Também em outros pontos o Papa fala dessa inter-relação (LS 70) ou interligação (LS 138 ss) que é, antes de tudo, um desafio como tão bem sublinhara Teilhard. Numa estrada cada pedra tem sua forma particular, num corpo cada célula tem sua atividade e movimento próprios, mas nenhuma pedra se equilibra sem a estrada, nenhuma célula vive fora do corpo que, por sua vez, adoece quando uma célula para. Se a sobrevivência da casa comum depende de nós, também nós dependemos dela. Franscisco fala ainda da criação como dom e decisão amorosa de Deus (LS 77). No meu trabalho sobre Teilhard, disse e aqui repito: para o místico jesuíta o fundamento e sustentáculo da mística cósmica é o amor. Deus não criou o universo arbitrariamente, mas amorosamente. O amor é o sentimento que une os seres ao redor da mesma mesa na partilha do pão e do vinho. É o amor que inspira no homem um desejo quase apaixonado de estar com o outro, de cuidar do outro e de ser cuidado por ele e, sobretudo, de se juntar ao outro na grande e incansável tarefa de cuidar da terra, essa casa comum que a todos abriga. O amor é, pois, o próprio Deus habitando o coração humano e o cosmos. Quando se tem consciência desse fato, torna-se impossível não amar o outro. O amor sensibiliza o homem, ou seja, torna seus sentidos mais atentos para captar a música dos ventos e o perfume das flores. Ensina-o a respeitar e admirar todos os seres que com ele habitam a mesma casa comum. Trata-se, como diria o jesuíta, de uma afeição ou simpatia dirigida a todo o universo no qual se habita e do qual se é parte.

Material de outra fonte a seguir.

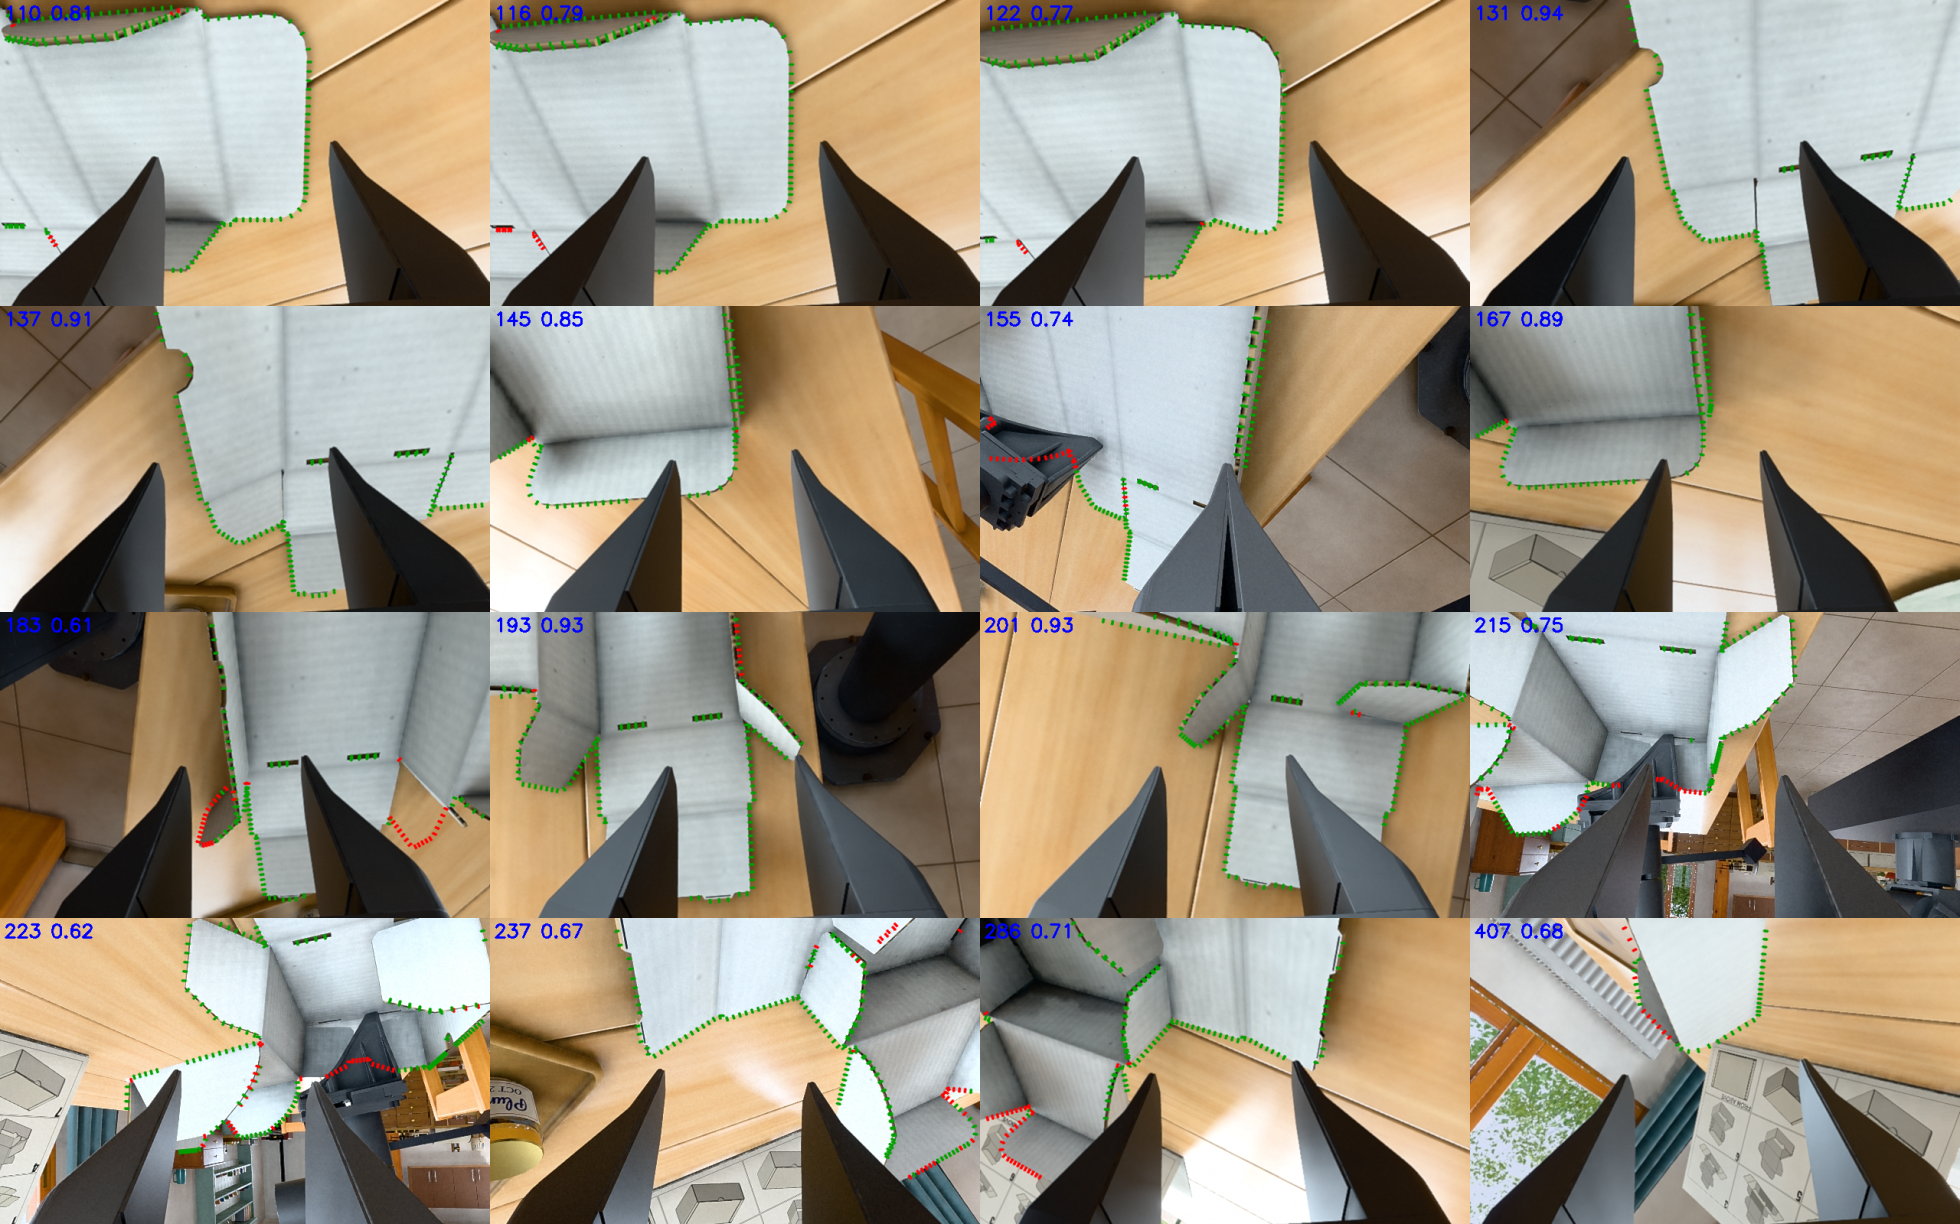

No parágrafo 84, quando o Papa destaca a presença de Deus nos elementos da natureza, tem-se a impressão de estar ouvindo o próprio Teilhard para quem até mesmo a dor é carícia de Deus. Presente também na carta encíclica e no pensamento teilhardiano é a ideia de Deus, ao mesmo tempo como proximidade e distância, imanência e transcendência (LS 88). Se tudo revela Deus, nada o revela em sua plenitude, tal como o Sol num espelho quebrado. Em cada pedaço de espelho a imagem do Sol, mas em nenhum deles, nem mesmo em todos juntos, o Sol na sua totalidade.
"A conversão ecológica deve ser compreendida como um converter-se ao amor que supõe disposição para o trabalho em defesa da vida" |
IHU On-Line - Em que aspectos a abordagem teológica da evolução de Chardin está contemplada nesta Encíclica?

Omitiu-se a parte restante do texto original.